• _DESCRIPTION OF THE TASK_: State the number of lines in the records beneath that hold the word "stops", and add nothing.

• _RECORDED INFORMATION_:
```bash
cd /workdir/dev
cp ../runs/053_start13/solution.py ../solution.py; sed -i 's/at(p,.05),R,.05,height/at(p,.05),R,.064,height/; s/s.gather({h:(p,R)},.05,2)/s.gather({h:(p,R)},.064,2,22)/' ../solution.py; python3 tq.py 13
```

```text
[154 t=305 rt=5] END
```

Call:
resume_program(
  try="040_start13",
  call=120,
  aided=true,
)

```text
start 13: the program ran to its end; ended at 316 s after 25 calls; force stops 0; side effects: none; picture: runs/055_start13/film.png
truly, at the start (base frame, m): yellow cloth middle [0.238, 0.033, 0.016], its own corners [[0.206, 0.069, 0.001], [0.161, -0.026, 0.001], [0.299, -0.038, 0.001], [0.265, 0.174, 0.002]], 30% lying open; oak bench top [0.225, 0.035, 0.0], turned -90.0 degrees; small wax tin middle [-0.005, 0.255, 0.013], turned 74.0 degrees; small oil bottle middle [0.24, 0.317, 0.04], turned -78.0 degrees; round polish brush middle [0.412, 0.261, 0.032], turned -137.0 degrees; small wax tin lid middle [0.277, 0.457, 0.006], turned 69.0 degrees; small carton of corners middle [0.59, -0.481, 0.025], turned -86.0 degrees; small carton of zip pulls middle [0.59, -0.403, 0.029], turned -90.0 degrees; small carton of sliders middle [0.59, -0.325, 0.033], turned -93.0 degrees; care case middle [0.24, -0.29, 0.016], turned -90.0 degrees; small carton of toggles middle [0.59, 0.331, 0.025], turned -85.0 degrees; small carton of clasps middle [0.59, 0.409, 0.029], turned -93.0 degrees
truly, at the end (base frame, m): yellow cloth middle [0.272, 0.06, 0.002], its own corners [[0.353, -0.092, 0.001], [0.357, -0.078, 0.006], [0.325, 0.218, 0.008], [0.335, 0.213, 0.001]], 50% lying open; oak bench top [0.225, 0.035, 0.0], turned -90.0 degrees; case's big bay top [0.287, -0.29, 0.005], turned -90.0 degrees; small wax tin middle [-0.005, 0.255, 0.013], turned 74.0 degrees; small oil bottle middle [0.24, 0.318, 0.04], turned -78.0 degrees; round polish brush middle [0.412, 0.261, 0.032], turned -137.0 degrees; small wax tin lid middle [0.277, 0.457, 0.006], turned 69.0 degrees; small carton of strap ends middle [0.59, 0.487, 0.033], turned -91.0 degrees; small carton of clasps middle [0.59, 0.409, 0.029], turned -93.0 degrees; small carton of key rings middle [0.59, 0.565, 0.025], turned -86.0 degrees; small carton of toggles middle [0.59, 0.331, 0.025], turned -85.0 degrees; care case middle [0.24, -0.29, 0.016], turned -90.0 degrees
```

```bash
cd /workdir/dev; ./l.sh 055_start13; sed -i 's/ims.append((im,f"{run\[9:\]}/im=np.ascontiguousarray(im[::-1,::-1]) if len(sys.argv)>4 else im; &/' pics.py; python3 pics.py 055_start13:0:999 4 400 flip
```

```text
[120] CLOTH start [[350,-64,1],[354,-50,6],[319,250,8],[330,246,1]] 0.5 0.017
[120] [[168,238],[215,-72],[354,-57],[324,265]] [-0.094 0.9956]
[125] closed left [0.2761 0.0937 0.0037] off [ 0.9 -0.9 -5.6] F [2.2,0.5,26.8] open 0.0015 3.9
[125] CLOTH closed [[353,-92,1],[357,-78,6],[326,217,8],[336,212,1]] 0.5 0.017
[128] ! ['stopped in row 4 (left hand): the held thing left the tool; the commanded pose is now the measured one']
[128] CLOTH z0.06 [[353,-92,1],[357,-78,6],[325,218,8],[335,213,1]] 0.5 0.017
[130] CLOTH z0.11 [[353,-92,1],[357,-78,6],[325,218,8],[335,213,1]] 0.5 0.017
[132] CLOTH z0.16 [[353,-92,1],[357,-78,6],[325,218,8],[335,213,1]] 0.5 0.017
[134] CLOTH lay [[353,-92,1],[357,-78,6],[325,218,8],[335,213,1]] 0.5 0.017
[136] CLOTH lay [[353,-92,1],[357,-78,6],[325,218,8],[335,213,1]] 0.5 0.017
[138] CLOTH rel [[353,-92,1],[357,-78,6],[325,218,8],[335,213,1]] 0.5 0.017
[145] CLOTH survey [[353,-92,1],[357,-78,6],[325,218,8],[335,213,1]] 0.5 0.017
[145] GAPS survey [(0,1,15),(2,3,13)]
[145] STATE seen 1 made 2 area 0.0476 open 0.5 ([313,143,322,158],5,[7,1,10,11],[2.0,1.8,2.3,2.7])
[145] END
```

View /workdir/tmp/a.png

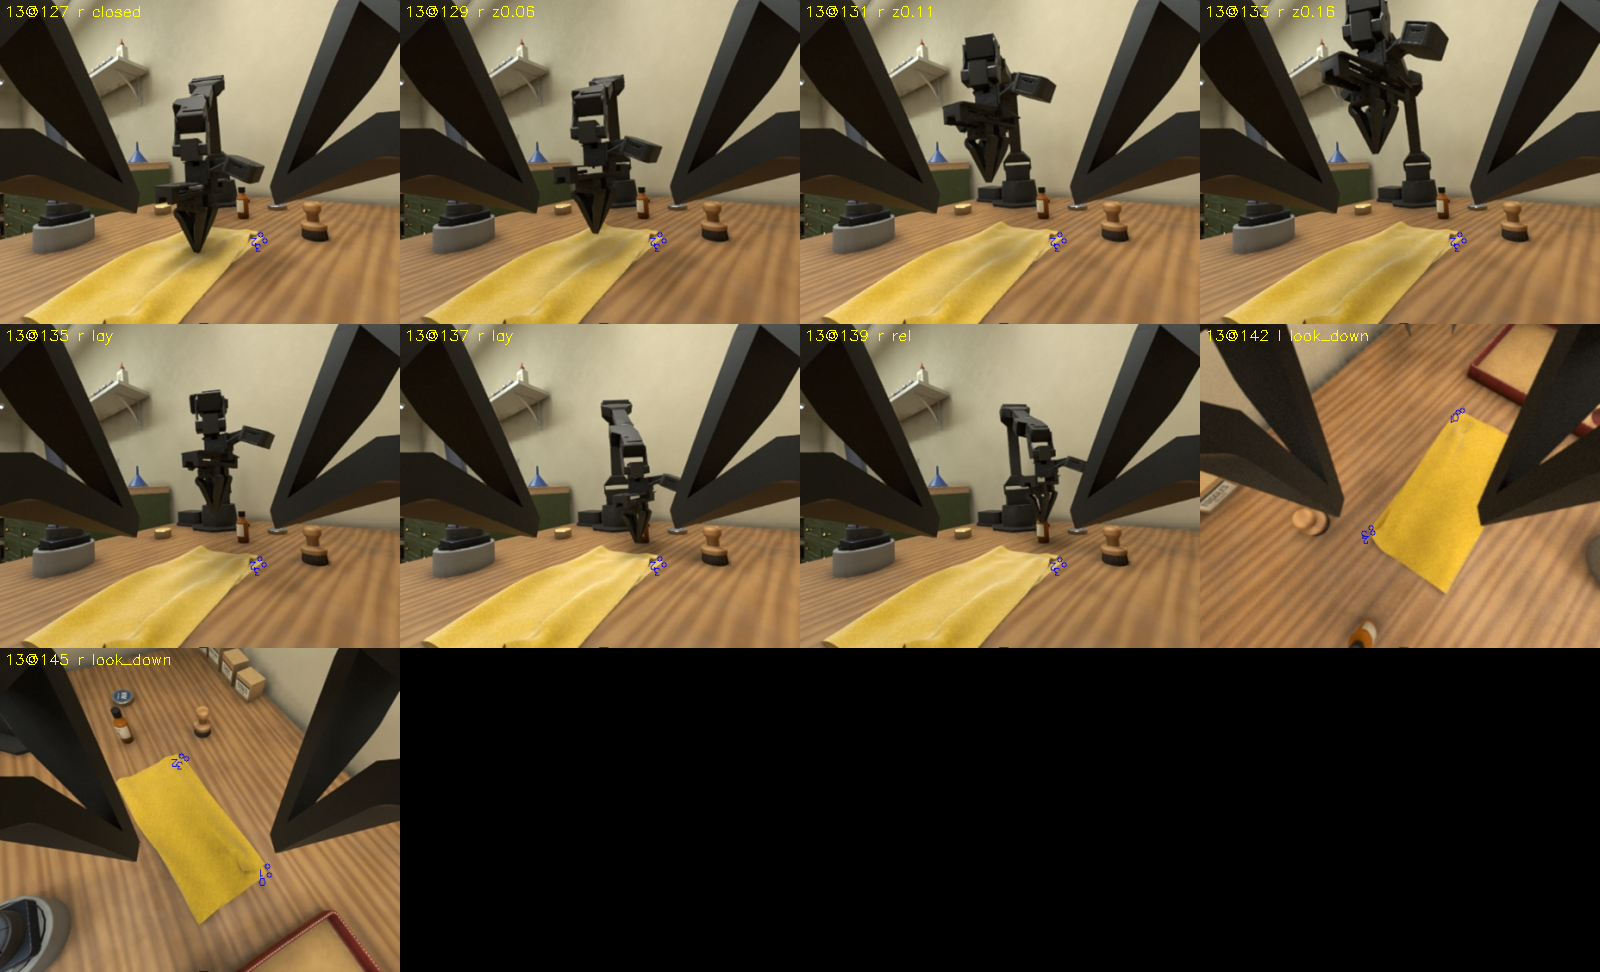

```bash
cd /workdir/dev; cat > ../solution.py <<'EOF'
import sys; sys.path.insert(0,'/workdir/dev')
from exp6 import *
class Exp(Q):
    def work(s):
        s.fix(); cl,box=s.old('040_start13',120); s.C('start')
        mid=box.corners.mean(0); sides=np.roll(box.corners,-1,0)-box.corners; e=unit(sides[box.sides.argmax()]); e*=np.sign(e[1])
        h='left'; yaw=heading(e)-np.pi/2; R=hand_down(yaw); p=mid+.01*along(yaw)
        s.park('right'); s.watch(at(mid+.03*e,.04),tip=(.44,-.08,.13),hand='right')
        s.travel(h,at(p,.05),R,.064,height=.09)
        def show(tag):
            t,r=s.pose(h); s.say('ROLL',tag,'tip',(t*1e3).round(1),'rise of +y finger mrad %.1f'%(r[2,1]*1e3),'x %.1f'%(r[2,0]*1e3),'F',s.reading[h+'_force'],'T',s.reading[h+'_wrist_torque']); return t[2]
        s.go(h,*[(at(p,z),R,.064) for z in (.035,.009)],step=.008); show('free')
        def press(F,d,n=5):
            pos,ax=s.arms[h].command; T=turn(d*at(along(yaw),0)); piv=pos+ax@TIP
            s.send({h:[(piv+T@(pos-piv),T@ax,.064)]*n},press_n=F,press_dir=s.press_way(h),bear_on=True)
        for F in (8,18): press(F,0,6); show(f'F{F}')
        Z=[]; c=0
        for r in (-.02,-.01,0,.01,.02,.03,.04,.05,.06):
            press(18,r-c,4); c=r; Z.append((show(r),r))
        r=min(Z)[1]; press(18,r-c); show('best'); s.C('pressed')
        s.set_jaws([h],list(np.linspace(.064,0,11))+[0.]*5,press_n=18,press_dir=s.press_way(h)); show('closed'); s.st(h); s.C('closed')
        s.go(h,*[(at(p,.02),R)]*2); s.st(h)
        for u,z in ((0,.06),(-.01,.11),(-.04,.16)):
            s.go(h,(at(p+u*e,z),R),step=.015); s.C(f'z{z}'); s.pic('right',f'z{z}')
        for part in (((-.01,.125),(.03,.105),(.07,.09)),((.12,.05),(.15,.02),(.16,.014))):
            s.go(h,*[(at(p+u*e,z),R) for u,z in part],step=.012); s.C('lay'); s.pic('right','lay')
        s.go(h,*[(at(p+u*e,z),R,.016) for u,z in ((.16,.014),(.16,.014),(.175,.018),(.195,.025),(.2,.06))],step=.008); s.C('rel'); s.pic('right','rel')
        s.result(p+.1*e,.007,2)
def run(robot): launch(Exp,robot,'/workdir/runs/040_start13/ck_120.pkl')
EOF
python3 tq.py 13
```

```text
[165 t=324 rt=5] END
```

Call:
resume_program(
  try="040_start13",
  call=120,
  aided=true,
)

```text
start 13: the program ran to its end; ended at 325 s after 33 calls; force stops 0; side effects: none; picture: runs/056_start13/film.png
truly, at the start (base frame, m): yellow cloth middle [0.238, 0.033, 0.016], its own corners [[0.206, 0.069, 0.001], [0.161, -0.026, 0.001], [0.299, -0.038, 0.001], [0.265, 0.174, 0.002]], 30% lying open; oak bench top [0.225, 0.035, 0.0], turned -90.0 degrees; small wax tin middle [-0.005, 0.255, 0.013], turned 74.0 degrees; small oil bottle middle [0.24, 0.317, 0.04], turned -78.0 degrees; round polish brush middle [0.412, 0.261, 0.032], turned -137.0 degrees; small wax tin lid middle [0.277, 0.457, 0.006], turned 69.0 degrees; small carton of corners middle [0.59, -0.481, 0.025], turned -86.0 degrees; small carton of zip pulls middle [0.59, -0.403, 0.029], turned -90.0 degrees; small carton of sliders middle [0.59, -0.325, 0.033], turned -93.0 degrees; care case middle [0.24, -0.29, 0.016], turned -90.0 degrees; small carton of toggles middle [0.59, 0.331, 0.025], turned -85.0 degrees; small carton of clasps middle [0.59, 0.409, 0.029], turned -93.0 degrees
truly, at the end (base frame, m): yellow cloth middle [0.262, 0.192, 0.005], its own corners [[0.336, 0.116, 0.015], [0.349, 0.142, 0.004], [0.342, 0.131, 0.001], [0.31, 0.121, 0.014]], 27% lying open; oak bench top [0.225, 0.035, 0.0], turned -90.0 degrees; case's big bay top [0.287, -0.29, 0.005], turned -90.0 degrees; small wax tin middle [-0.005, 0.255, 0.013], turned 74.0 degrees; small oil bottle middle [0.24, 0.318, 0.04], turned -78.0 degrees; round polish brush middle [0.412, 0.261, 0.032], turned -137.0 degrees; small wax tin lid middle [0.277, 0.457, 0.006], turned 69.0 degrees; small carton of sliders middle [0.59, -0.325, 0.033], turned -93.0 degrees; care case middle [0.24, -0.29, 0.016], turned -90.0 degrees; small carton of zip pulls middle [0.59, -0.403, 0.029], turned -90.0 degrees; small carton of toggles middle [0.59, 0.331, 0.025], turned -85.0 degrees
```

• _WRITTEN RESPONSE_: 2